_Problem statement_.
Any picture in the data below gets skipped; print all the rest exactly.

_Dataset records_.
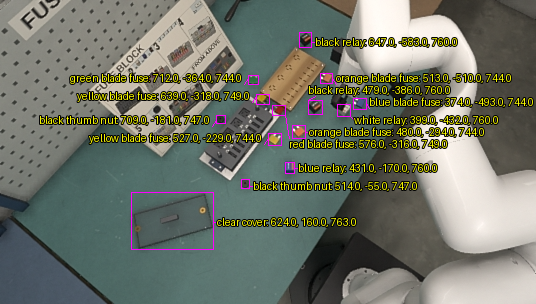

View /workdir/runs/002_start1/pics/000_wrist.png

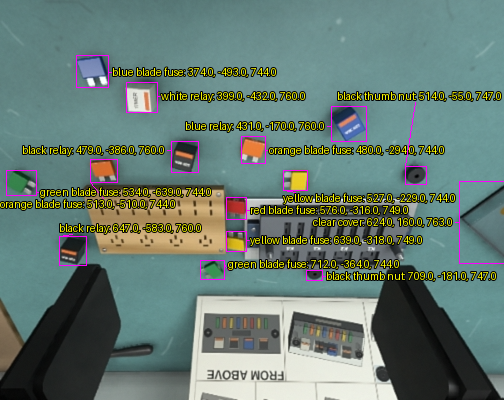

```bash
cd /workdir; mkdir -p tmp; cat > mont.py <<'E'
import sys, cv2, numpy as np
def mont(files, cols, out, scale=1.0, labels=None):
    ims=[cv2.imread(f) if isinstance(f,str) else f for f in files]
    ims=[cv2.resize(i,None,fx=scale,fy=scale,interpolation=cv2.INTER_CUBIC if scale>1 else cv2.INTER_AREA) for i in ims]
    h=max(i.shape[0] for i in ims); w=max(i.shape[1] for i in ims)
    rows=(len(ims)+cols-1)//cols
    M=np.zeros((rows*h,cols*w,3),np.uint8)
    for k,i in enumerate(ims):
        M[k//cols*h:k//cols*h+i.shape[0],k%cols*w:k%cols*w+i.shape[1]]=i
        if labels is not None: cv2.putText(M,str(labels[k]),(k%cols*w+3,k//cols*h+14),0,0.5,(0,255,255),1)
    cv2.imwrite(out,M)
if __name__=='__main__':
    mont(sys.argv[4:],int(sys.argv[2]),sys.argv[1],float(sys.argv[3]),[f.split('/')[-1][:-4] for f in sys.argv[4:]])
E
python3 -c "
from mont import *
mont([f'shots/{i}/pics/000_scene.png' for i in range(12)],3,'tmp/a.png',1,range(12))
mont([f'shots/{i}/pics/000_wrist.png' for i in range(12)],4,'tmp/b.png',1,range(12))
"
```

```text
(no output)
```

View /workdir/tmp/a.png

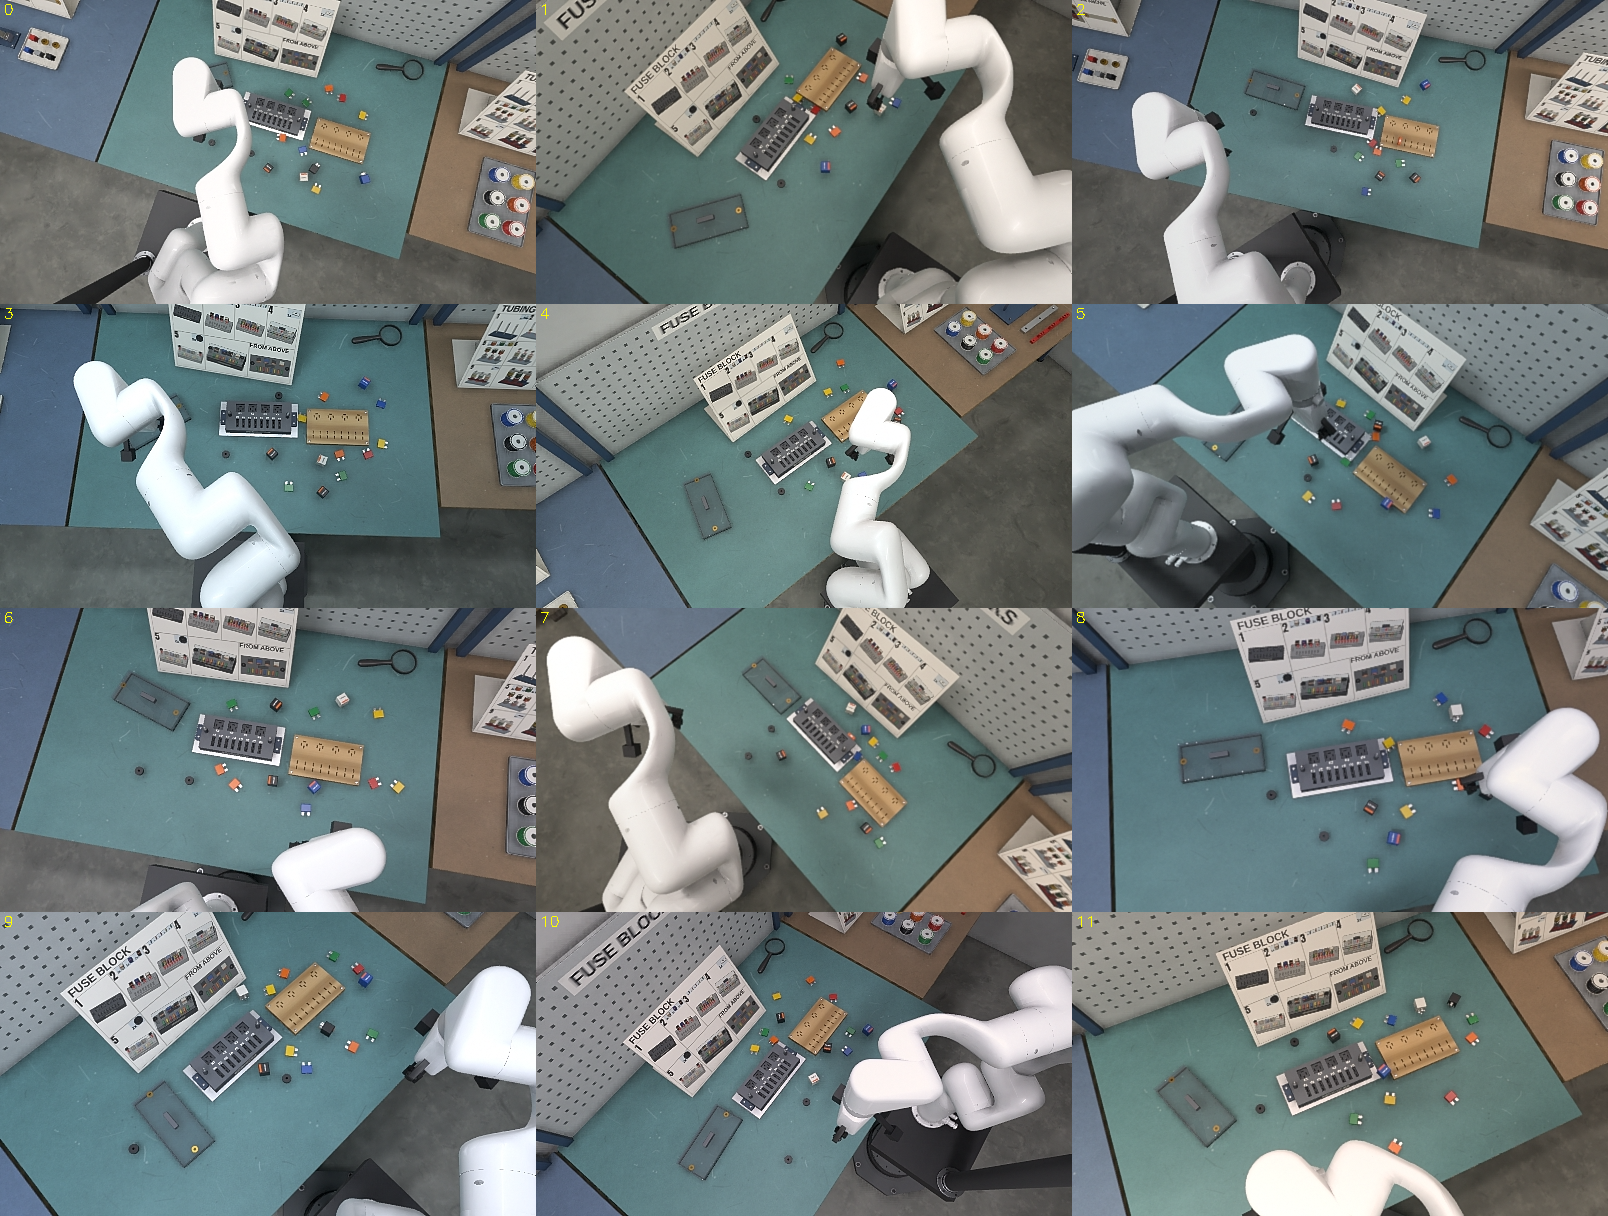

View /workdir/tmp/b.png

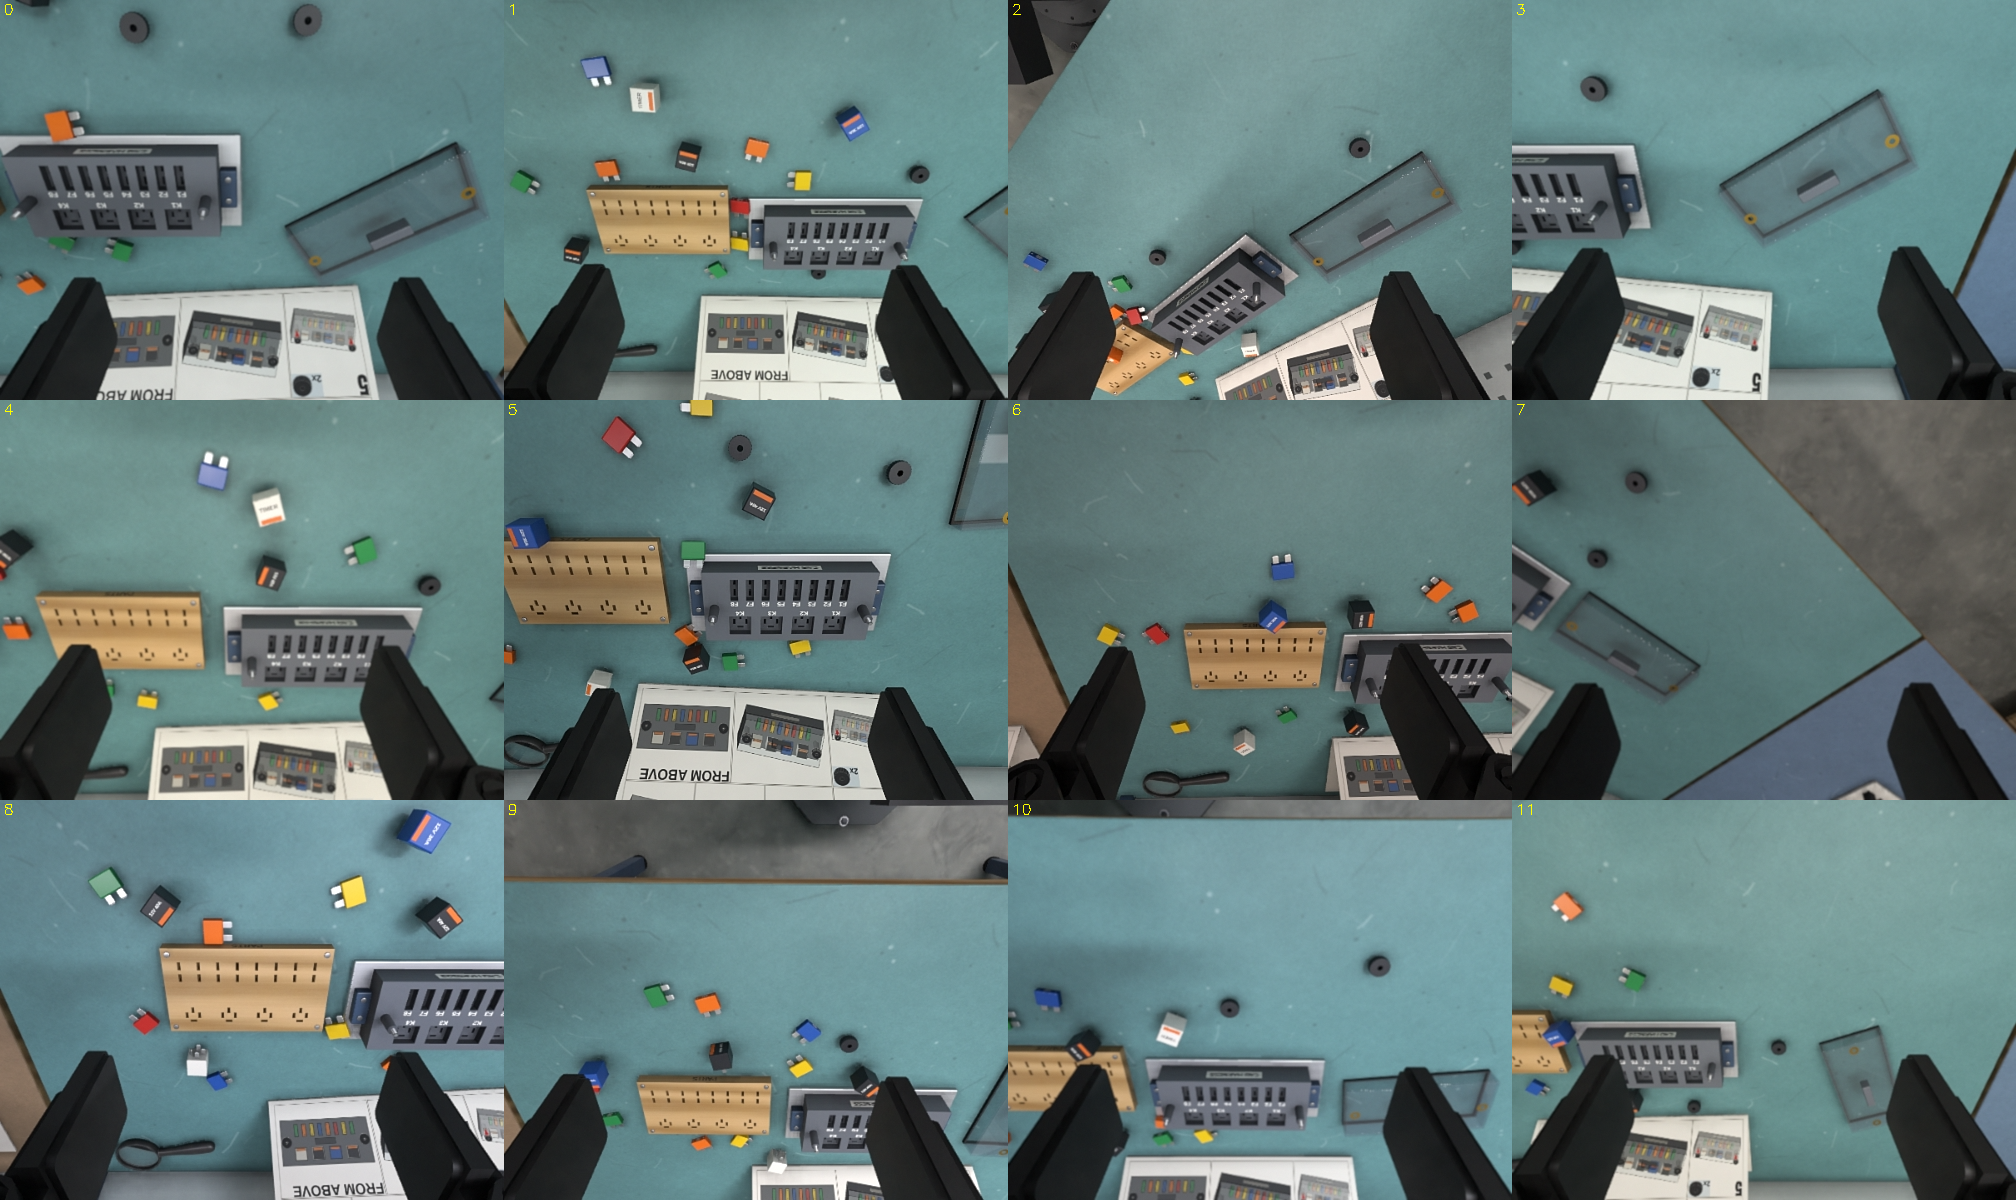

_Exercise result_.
View /workdir/runs/002_start1/pics/000_wrist.png


```bash
cd /workdir; mkdir -p tmp; cat > mont.py <<'E'
import sys, cv2, numpy as np
def mont(files, cols, out, scale=1.0, labels=None):
    ims=[cv2.imread(f) if isinstance(f,str) else f for f in files]
    ims=[cv2.resize(i,None,fx=scale,fy=scale,interpolation=cv2.INTER_CUBIC if scale>1 else cv2.INTER_AREA) for i in ims]
    h=max(i.shape[0] for i in ims); w=max(i.shape[1] for i in ims)
    rows=(len(ims)+cols-1)//cols
    M=np.zeros((rows*h,cols*w,3),np.uint8)
    for k,i in enumerate(ims):
        M[k//cols*h:k//cols*h+i.shape[0],k%cols*w:k%cols*w+i.shape[1]]=i
        if labels is not None: cv2.putText(M,str(labels[k]),(k%cols*w+3,k//cols*h+14),0,0.5,(0,255,255),1)
    cv2.imwrite(out,M)
if __name__=='__main__':
    mont(sys.argv[4:],int(sys.argv[2]),sys.argv[1],float(sys.argv[3]),[f.split('/')[-1][:-4] for f in sys.argv[4:]])
E
python3 -c "
from mont import *
mont([f'shots/{i}/pics/000_scene.png' for i in range(12)],3,'tmp/a.png',1,range(12))
mont([f'shots/{i}/pics/000_wrist.png' for i in range(12)],4,'tmp/b.png',1,range(12))
"
```

```text
(no output)
```

View /workdir/tmp/a.png


View /workdir/tmp/b.png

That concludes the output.